According to recent figures, the seven largest technology companies invested $102.5 billion in capital expenditures in recent quarters, of which around ninety-five percent was dedicated to AI and cloud projects.

This rate of investment has surpassed the peaks recorded during the dot-com and telecom infrastructure booms of the 1990s.

Research by Renaissance Macro indicates that AI investments have recently contributed more to US GDP growth than private consumption, an unusual development in an economy historically driven by consumer spending.

To finance this race, many companies are turning to external credit sources: private debt funds, asset-backed securities, leases, and bond offerings.

The volume of debt raised by technology firms surged by seventy percent in the first half of 2025 compared to the same period in 2024.

Meta alone is currently negotiating to raise approximately $30 billion.

Some lenders, including the funds themselves, are leveraged and rely on credit from banks or insurance companies.

If revenue projections fall short, the damage may not remain confined to Silicon Valley but could spread throughout the financial system.

The major concern is not necessarily a collapse in the value of technology stocks, a scenario familiar from the past, but the identity of the institutions financing the current boom.

While private investors may simply lose money, the risk is greater when core institutions such as banks, insurers, and pension funds are involved.

At the centre of the financing stand private debt funds, also known as shadow banks—financial institutions that are not regulated like commercial banks but borrow from them and pass the money on as loans, often leveraged, to technology companies and data-centre projects.

Funds such as Carlyle, Apollo, and Brookfield are already injecting tens of billions of dollars into debt-backed ventures, including companies like CoreWeave, which leases server-farm capacity to major technology firms, and to Meta itself.

This growth is no coincidence.

Since the subprime crisis, commercial banks have been subject to tighter regulation, limiting their ability to expand credit freely.

At the same time, large institutional investors, including some from Israel, began channeling money into private debt funds in search of higher-yielding assets.

These funds have grown into financial giants and today are among the central players in financing AI infrastructure.

Another problem lies in the structure of these funds.

Many operate as closed-end funds, meaning they have a limited lifespan.

At the end of the period, they must return money to investors.

If debts are not repaid on time, the fund may be forced to sell assets under market pressure, potentially triggering a sudden credit crunch and simultaneous declines in the value of financial assets.

Insurance companies are also emerging as prominent players in financing AI infrastructure.

According to research by the Federal Reserve Bank of Boston, the proportion of speculative debt in the investment portfolios of life insurers is already higher than before the 2008 subprime crisis.

Much of this investment flows into private credit funds, which then channel the money into technology projects.

Banks too have deepened their involvement.

According to Federal Reserve data, since 2013 the share of bank loans to private debt funds has risen from one percent to fourteen percent.
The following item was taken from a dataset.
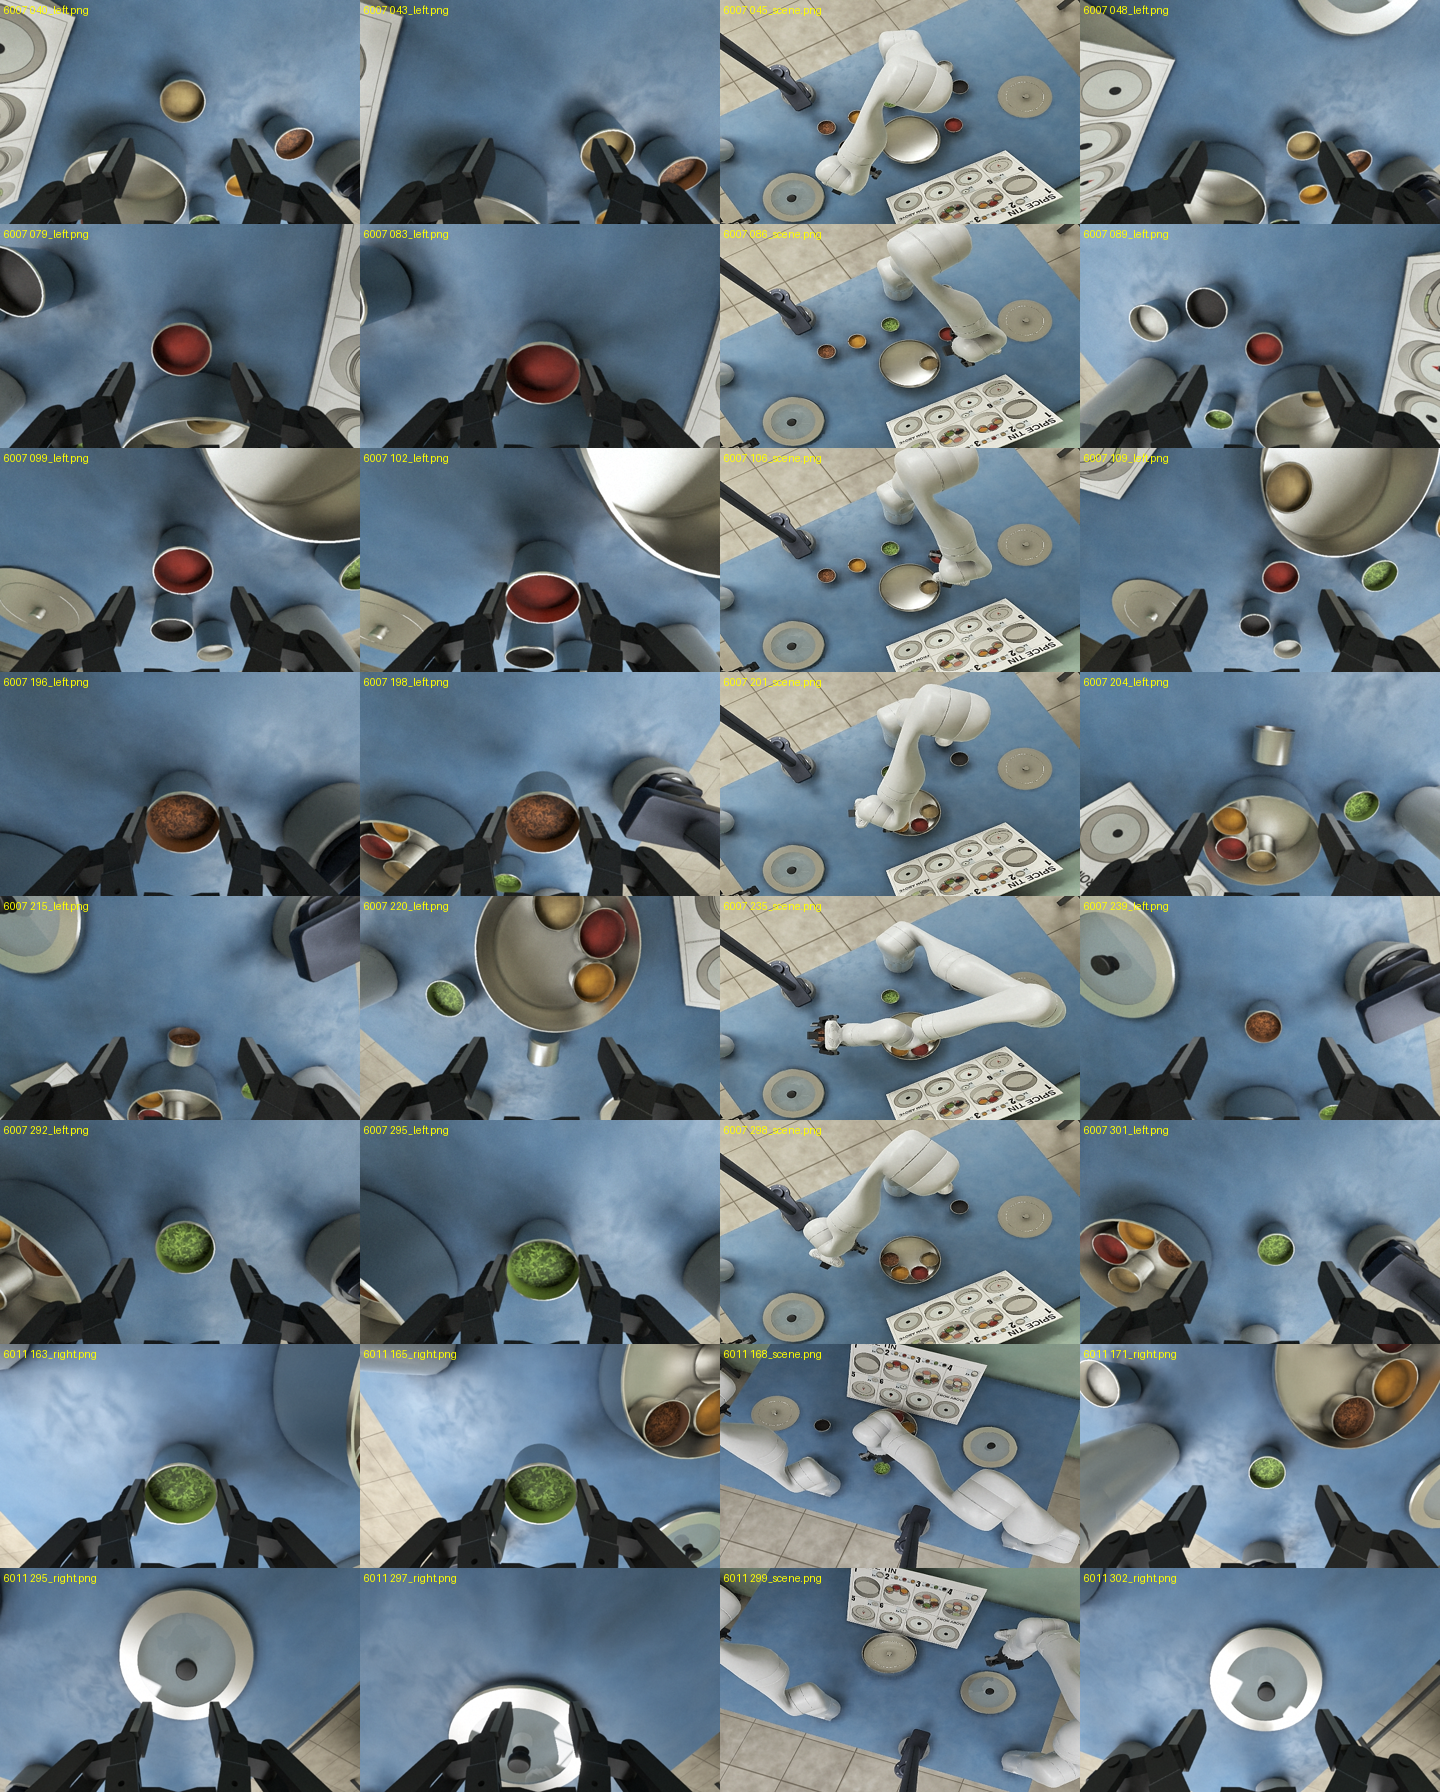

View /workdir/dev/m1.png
Although this growth is proportional to the market’s expansion, questions remain: the exposure is not diversified but concentrated almost entirely in data centres—a new and volatile sector driven largely by technological optimism.

Even a modest deviation from forecasts, a slowdown in model adoption, a technological breakthrough that reduces energy consumption, or a fall in the market price of server farms could erode cash flow, lead to credit-rating downgrades, and trigger defaults.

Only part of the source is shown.